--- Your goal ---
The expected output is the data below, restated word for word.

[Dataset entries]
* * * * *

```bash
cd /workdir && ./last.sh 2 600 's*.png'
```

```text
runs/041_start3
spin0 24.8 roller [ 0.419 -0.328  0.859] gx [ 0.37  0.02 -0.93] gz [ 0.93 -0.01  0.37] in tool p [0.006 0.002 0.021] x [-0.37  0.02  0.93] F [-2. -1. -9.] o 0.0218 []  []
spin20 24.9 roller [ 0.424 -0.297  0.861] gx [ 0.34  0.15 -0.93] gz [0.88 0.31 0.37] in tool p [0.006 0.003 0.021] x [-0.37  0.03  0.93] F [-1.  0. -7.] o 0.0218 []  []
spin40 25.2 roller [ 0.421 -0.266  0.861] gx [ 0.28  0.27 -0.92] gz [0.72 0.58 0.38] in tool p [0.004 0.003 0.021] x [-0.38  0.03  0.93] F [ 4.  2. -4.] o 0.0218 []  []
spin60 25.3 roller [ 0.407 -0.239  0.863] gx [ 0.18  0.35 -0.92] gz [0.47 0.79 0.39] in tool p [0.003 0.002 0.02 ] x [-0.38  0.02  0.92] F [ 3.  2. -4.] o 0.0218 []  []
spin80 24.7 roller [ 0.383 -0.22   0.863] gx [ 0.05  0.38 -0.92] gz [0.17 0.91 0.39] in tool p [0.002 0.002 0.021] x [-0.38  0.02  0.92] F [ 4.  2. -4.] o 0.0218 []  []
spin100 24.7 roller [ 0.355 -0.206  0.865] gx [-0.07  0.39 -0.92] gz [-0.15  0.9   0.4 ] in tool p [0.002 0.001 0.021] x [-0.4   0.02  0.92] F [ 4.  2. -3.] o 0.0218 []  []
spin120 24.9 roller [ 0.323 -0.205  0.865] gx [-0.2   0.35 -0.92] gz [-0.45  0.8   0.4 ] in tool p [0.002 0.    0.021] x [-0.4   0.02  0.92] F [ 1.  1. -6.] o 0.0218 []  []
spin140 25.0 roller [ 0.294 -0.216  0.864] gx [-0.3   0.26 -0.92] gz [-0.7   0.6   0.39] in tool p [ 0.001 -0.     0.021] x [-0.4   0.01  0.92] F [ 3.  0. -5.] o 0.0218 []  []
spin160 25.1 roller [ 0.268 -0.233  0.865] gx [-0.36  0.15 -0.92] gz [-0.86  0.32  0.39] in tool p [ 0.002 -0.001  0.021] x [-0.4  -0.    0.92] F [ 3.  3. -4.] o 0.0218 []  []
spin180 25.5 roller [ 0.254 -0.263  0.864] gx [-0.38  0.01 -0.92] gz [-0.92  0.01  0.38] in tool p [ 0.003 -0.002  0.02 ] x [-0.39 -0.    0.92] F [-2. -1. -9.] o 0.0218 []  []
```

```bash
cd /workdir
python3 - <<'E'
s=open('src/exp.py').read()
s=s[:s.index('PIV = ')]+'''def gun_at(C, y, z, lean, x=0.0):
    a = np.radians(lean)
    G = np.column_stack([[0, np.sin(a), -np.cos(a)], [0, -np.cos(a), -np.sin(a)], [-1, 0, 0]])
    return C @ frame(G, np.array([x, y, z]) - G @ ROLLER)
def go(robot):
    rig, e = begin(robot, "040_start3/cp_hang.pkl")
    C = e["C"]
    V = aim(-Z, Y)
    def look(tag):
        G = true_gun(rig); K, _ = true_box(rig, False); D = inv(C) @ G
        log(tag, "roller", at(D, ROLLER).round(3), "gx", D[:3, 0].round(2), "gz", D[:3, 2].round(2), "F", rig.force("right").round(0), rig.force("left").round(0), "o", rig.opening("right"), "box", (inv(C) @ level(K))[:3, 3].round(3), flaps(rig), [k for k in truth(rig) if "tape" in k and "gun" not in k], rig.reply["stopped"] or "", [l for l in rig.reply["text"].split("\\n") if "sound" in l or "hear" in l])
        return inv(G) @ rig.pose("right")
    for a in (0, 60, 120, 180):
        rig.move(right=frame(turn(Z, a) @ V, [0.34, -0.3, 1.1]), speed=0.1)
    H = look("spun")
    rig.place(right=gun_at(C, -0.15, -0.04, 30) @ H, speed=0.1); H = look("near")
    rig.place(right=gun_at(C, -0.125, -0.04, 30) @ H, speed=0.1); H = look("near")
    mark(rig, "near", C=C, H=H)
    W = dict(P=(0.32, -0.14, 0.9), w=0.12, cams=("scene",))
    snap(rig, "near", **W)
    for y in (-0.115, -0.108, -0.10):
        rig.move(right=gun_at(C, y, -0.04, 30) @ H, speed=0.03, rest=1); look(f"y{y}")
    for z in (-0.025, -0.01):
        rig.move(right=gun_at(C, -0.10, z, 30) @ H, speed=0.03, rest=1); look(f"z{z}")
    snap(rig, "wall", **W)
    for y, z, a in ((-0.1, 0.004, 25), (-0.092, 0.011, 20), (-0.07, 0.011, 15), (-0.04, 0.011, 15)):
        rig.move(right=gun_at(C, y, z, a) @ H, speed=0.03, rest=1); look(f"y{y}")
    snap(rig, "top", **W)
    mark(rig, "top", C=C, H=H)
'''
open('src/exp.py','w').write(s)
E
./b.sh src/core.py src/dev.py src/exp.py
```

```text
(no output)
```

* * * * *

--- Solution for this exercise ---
```bash
cd /workdir && ./last.sh 2 600 's*.png'
```

```text
runs/041_start3
spin0 24.8 roller [ 0.419 -0.328  0.859] gx [ 0.37  0.02 -0.93] gz [ 0.93 -0.01  0.37] in tool p [0.006 0.002 0.021] x [-0.37  0.02  0.93] F [-2. -1. -9.] o 0.0218 []  []
spin20 24.9 roller [ 0.424 -0.297  0.861] gx [ 0.34  0.15 -0.93] gz [0.88 0.31 0.37] in tool p [0.006 0.003 0.021] x [-0.37  0.03  0.93] F [-1.  0. -7.] o 0.0218 []  []
spin40 25.2 roller [ 0.421 -0.266  0.861] gx [ 0.28  0.27 -0.92] gz [0.72 0.58 0.38] in tool p [0.004 0.003 0.021] x [-0.38  0.03  0.93] F [ 4.  2. -4.] o 0.0218 []  []
spin60 25.3 roller [ 0.407 -0.239  0.863] gx [ 0.18  0.35 -0.92] gz [0.47 0.79 0.39] in tool p [0.003 0.002 0.02 ] x [-0.38  0.02  0.92] F [ 3.  2. -4.] o 0.0218 []  []
spin80 24.7 roller [ 0.383 -0.22   0.863] gx [ 0.05  0.38 -0.92] gz [0.17 0.91 0.39] in tool p [0.002 0.002 0.021] x [-0.38  0.02  0.92] F [ 4.  2. -4.] o 0.0218 []  []
spin100 24.7 roller [ 0.355 -0.206  0.865] gx [-0.07  0.39 -0.92] gz [-0.15  0.9   0.4 ] in tool p [0.002 0.001 0.021] x [-0.4   0.02  0.92] F [ 4.  2. -3.] o 0.0218 []  []
spin120 24.9 roller [ 0.323 -0.205  0.865] gx [-0.2   0.35 -0.92] gz [-0.45  0.8   0.4 ] in tool p [0.002 0.    0.021] x [-0.4   0.02  0.92] F [ 1.  1. -6.] o 0.0218 []  []
spin140 25.0 roller [ 0.294 -0.216  0.864] gx [-0.3   0.26 -0.92] gz [-0.7   0.6   0.39] in tool p [ 0.001 -0.     0.021] x [-0.4   0.01  0.92] F [ 3.  0. -5.] o 0.0218 []  []
spin160 25.1 roller [ 0.268 -0.233  0.865] gx [-0.36  0.15 -0.92] gz [-0.86  0.32  0.39] in tool p [ 0.002 -0.001  0.021] x [-0.4  -0.    0.92] F [ 3.  3. -4.] o 0.0218 []  []
spin180 25.5 roller [ 0.254 -0.263  0.864] gx [-0.38  0.01 -0.92] gz [-0.92  0.01  0.38] in tool p [ 0.003 -0.002  0.02 ] x [-0.39 -0.    0.92] F [-2. -1. -9.] o 0.0218 []  []
```

```bash
cd /workdir
python3 - <<'E'
s=open('src/exp.py').read()
s=s[:s.index('PIV = ')]+'''def gun_at(C, y, z, lean, x=0.0):
    a = np.radians(lean)
    G = np.column_stack([[0, np.sin(a), -np.cos(a)], [0, -np.cos(a), -np.sin(a)], [-1, 0, 0]])
    return C @ frame(G, np.array([x, y, z]) - G @ ROLLER)
def go(robot):
    rig, e = begin(robot, "040_start3/cp_hang.pkl")
    C = e["C"]
    V = aim(-Z, Y)
    def look(tag):
        G = true_gun(rig); K, _ = true_box(rig, False); D = inv(C) @ G
        log(tag, "roller", at(D, ROLLER).round(3), "gx", D[:3, 0].round(2), "gz", D[:3, 2].round(2), "F", rig.force("right").round(0), rig.force("left").round(0), "o", rig.opening("right"), "box", (inv(C) @ level(K))[:3, 3].round(3), flaps(rig), [k for k in truth(rig) if "tape" in k and "gun" not in k], rig.reply["stopped"] or "", [l for l in rig.reply["text"].split("\\n") if "sound" in l or "hear" in l])
        return inv(G) @ rig.pose("right")
    for a in (0, 60, 120, 180):
        rig.move(right=frame(turn(Z, a) @ V, [0.34, -0.3, 1.1]), speed=0.1)
    H = look("spun")
    rig.place(right=gun_at(C, -0.15, -0.04, 30) @ H, speed=0.1); H = look("near")
    rig.place(right=gun_at(C, -0.125, -0.04, 30) @ H, speed=0.1); H = look("near")
    mark(rig, "near", C=C, H=H)
    W = dict(P=(0.32, -0.14, 0.9), w=0.12, cams=("scene",))
    snap(rig, "near", **W)
    for y in (-0.115, -0.108, -0.10):
        rig.move(right=gun_at(C, y, -0.04, 30) @ H, speed=0.03, rest=1); look(f"y{y}")
    for z in (-0.025, -0.01):
        rig.move(right=gun_at(C, -0.10, z, 30) @ H, speed=0.03, rest=1); look(f"z{z}")
    snap(rig, "wall", **W)
    for y, z, a in ((-0.1, 0.004, 25), (-0.092, 0.011, 20), (-0.07, 0.011, 15), (-0.04, 0.011, 15)):
        rig.move(right=gun_at(C, y, z, a) @ H, speed=0.03, rest=1); look(f"y{y}")
    snap(rig, "top", **W)
    mark(rig, "top", C=C, H=H)
'''
open('src/exp.py','w').write(s)
E
./b.sh src/core.py src/dev.py src/exp.py
```

```text
(no output)
```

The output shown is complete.